This week's featured article at the Sobel Wiki is on Pedro Fuentes, the eleventh President of the United States of Mexico.
There's no denying that alt-Sobel, the in-universe author of For Want of a Nail, is an unabashed fan of Kramer Associates, the global megacorporation. A more uncertain question is what our own Sobel, the book's actual author, thought of it. After all, Sobel wasn't just the author of Nail, he was also the author of Frank Dana's critique, in which he wrote that K.A. "dominated Mexican life for much of its existence, and was finally expelled from the nation after a long and bitter struggle. Many of Mexico's problems may be traced to the work of Kramer Associates," and noted that "no nation is safe from its influence, the more frightening since Kramer has power without responsibility."
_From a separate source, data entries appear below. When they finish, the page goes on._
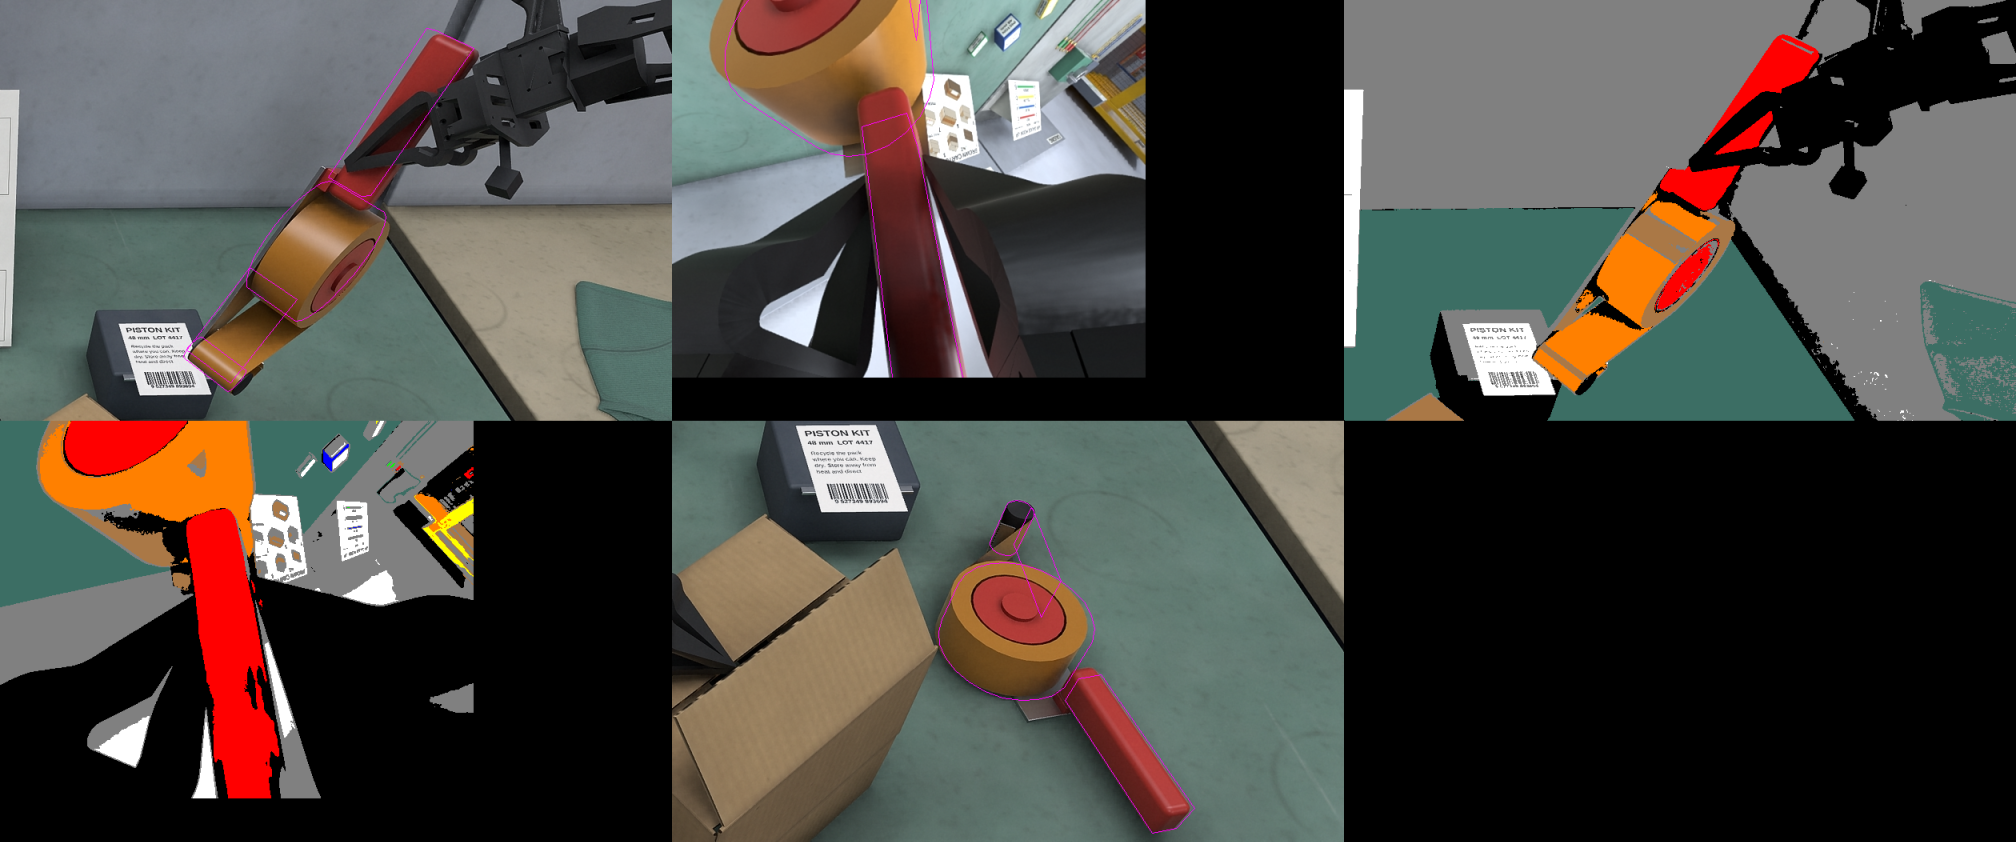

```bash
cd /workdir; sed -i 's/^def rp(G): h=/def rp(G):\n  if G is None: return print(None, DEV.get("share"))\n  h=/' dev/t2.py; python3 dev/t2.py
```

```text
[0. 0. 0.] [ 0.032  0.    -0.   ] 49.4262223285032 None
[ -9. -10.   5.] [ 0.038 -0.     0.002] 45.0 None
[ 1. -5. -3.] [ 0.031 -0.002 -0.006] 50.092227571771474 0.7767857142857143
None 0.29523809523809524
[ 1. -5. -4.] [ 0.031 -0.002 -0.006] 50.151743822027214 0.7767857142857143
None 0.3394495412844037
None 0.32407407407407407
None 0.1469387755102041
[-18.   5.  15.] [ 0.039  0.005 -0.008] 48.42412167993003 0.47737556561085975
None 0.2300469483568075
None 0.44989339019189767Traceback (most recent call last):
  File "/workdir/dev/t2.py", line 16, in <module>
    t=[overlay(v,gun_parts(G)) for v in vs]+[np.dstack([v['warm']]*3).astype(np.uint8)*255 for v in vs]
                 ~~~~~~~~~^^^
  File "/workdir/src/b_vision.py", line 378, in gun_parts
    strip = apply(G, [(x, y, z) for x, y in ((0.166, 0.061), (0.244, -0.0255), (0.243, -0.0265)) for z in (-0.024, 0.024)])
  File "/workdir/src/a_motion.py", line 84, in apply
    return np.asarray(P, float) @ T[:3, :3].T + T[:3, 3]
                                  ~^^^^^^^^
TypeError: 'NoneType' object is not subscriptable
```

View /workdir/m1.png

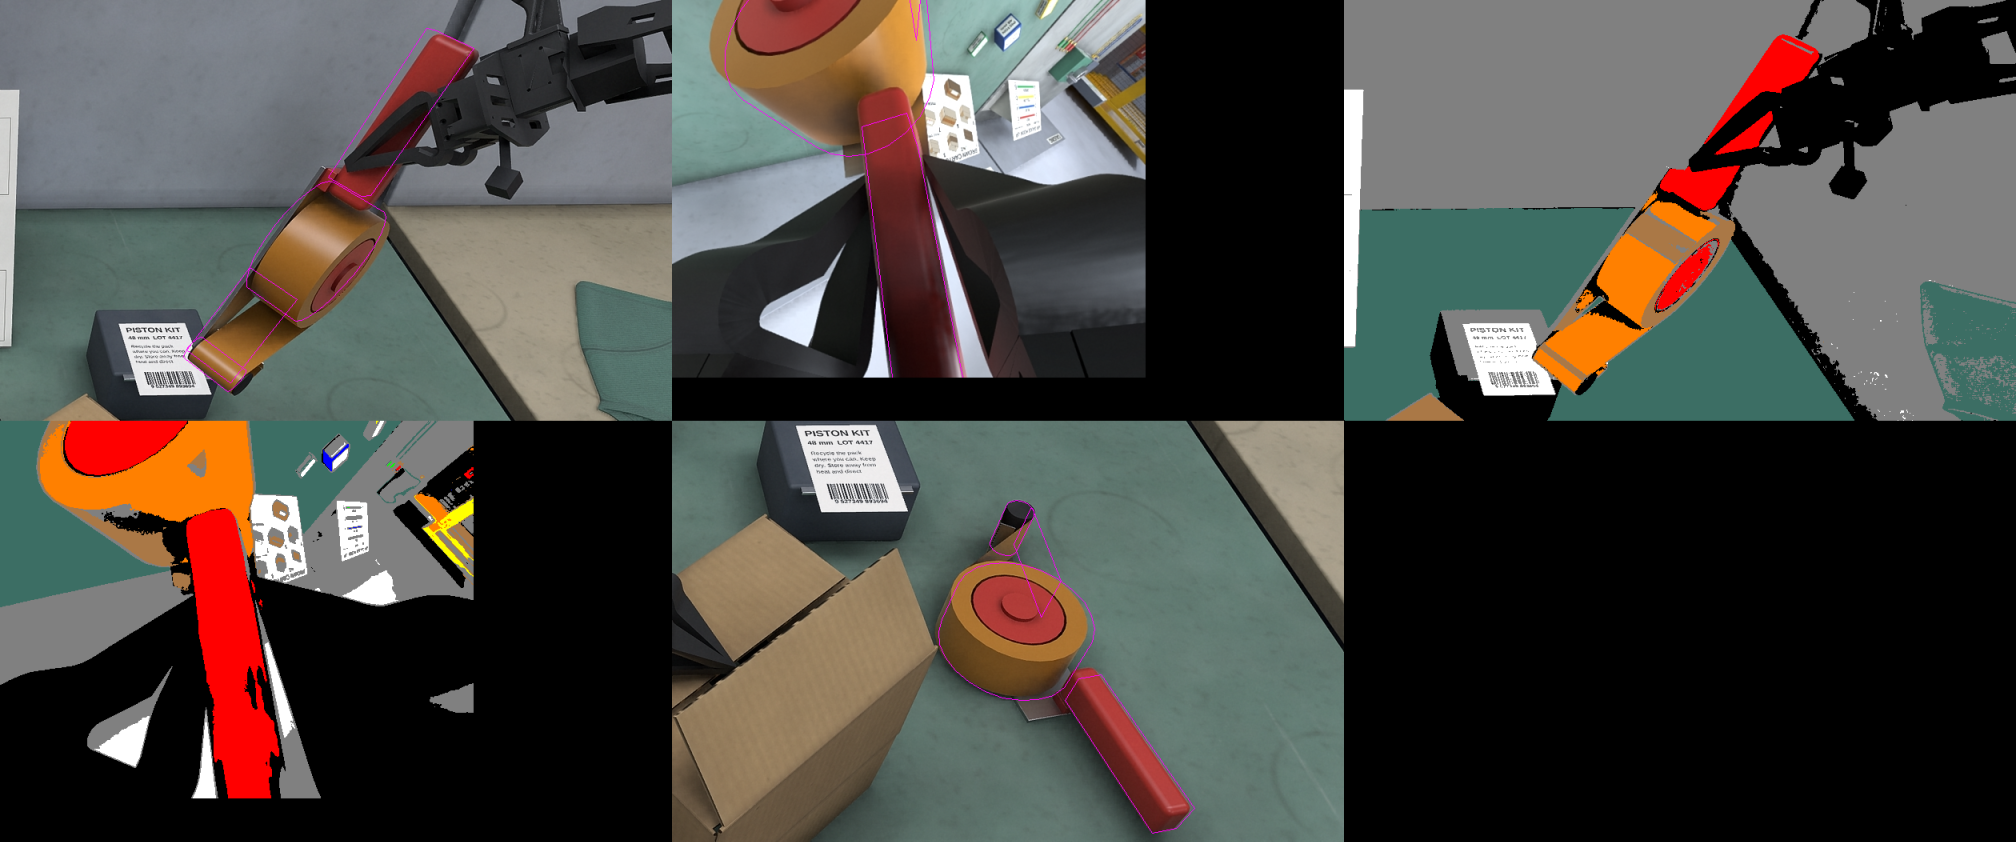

Which brings us to Pedro Fuentes, the first President of the U.S.M. to take serious steps to curb K.A.'s power. Fuentes didn't have an easy time of it, because one of the first things K.A. founder Bernard Kramer did after forming the company was start to donate large sums of money to elected officials to ensure that they voted the right way. Kramer's successors continued this tradition, until by the time Fuentes was elected in 1926 the Mexican Congress was doing pretty much whatever K.A. told them to do. (My Sobel Wiki colleague Christina suggests that K.A. nobbled Taiwan from Japan that way in 1948; funded an independence movement, then purchased a referendum while the Japanese were busy fighting the Mexicans.)
Fuentes attempted to work around the corrupted legislature by creating a presidential commission to investigate K.A. Sobel reports that K.A. President John Jackson was able to keep the commission hopelessly baffled by carrying out a massive reorganization of the company. Noel Maurer found this idea ludicrous, and suggested that what really happened was that Jackson used the reorganization as cover while buying off the commission.
Sobel paints Fuentes' attempt to rein in K.A. as an inept failure, but was it? Five years after Fuentes set up the commission, Jackson moved the company headquarters from San Francisco to the Philippines. Jackson claimed the move was "to be closer to our Asian interests," and Sobel never offers any alternative motive, but it may well be that Fuentes was able to pry the Mexican government out of Jackson's hands after all.
As for what our own Sobel thought of K.A., it may be significant that thirteen years after Jackson's move, his successor, Carl Salazar, moved the company again from the Philippines to Taiwan. Alt-Sobel writes, "Taiwan had a more skilled population and a better climate than Luzon, and in addition, was more stable politically." The last clause is telling, because alt-Sobel never mentioned any political instability in the Philippines before then. Reading between the lines, it seems as though the Filipinos, like the Mexicans before them, got fed up with having their country run by an unelected, unresponsive commercial behemoth, and the company fled the growing popular discontent.
Alt-Sobel was writing a little over twenty years after the move to Taiwan, and if the Taiwanese people were also growing restive at having their country run by K.A., he might not see fit to mention it, just as he didn't see fit to mention political instability in the Philippines. Carl Salazar was around 70 when alt-Sobel was writing, and it may be that in the not-too-distant future, his own successor will find it expedient to find a new, more politically stable home for Kramer Associates in the 1970s.